While it’s certainly a step in the right direction, coach Doug Collins still believes Andrew is a long way away from being able to play.
“He looked like a guy who hadn’t played in nine months,” Collins said. “I don’t think any bells and whistles should be sent off that he’s close to playing.” (ESPN.com)
This is a nice change of pace, as the only time we ever hear his name in the news as of late, is when he’s injuring himself playing bowling or altering his hair in some ridiculous fashion.
Philadelphia is 22-31 on the year, which is good enough for ninth in the Eastern Conference. They are currently 3.5 games behind the Milwaukee Bucks for the eighth and final playoff spot. Luckily for the 76ers, they are competing in the East, as their record would only be 12th in the West.
It could be a lot worse, I suppose.
If Andrew Bynum had knees made of pure titanium that would never, ever bruise, Philadelphia probably wouldn’t be as worse for wear as they currently are.
He’s a game-changer in every sense of the word. A 7-footer whose effective on both offense and defense is a rare commodity these days, making Bynum all the more valuable.

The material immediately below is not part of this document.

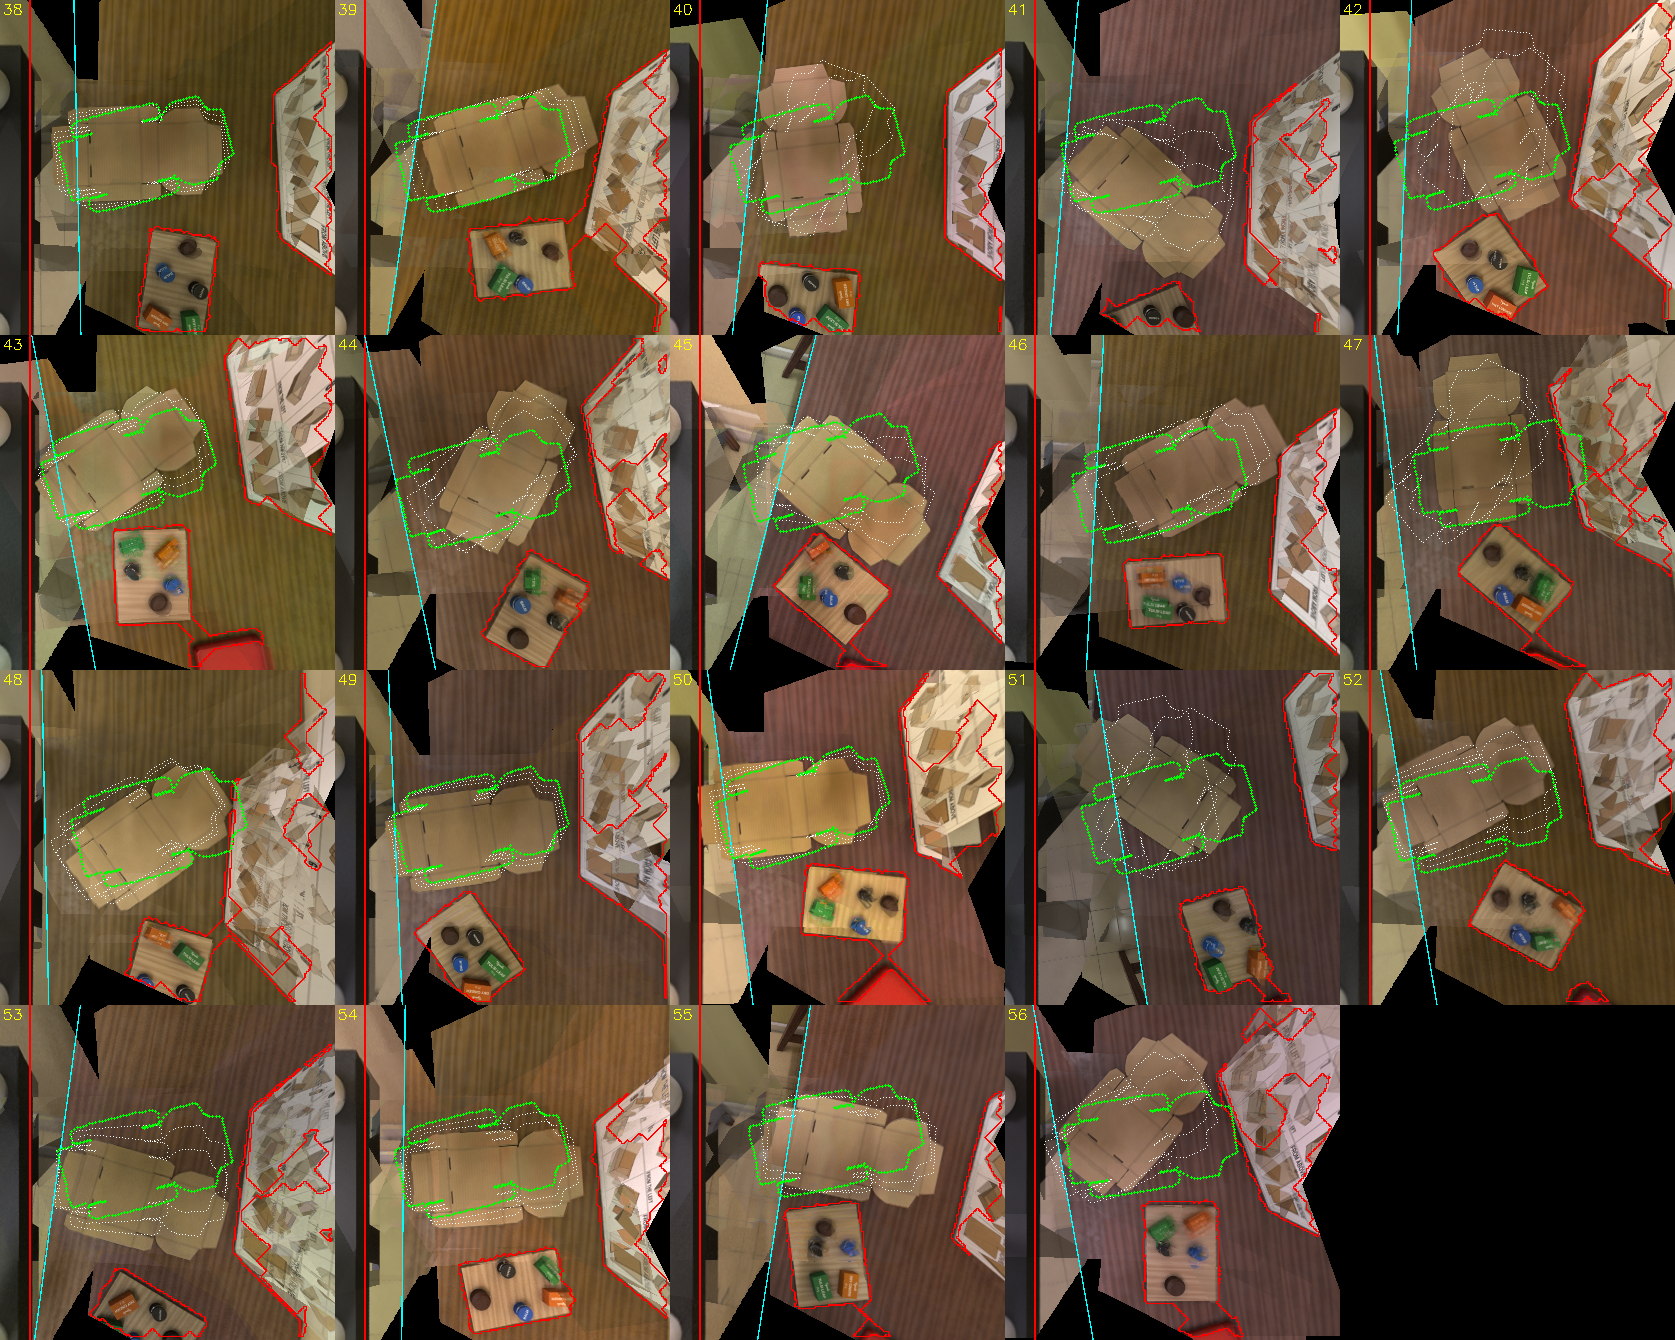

He will become a free-agent at the end of the season, so there is still a chance that he may sit out for the remainder of the year and bolt during the summer without ever having played a game.
I can’t fault the organization for taking a chance on Andrew Bynum, who when healthy, is a top-25 player in the NBA. They weren’t exactly a powerhouse before they made the trade, so why not roll the dice?
None of that matters though, because he’s not healthy. He hasn’t been healthy all year. His health has been a major red flag his entire career, having played at least 65 games in just two of his eight seasons.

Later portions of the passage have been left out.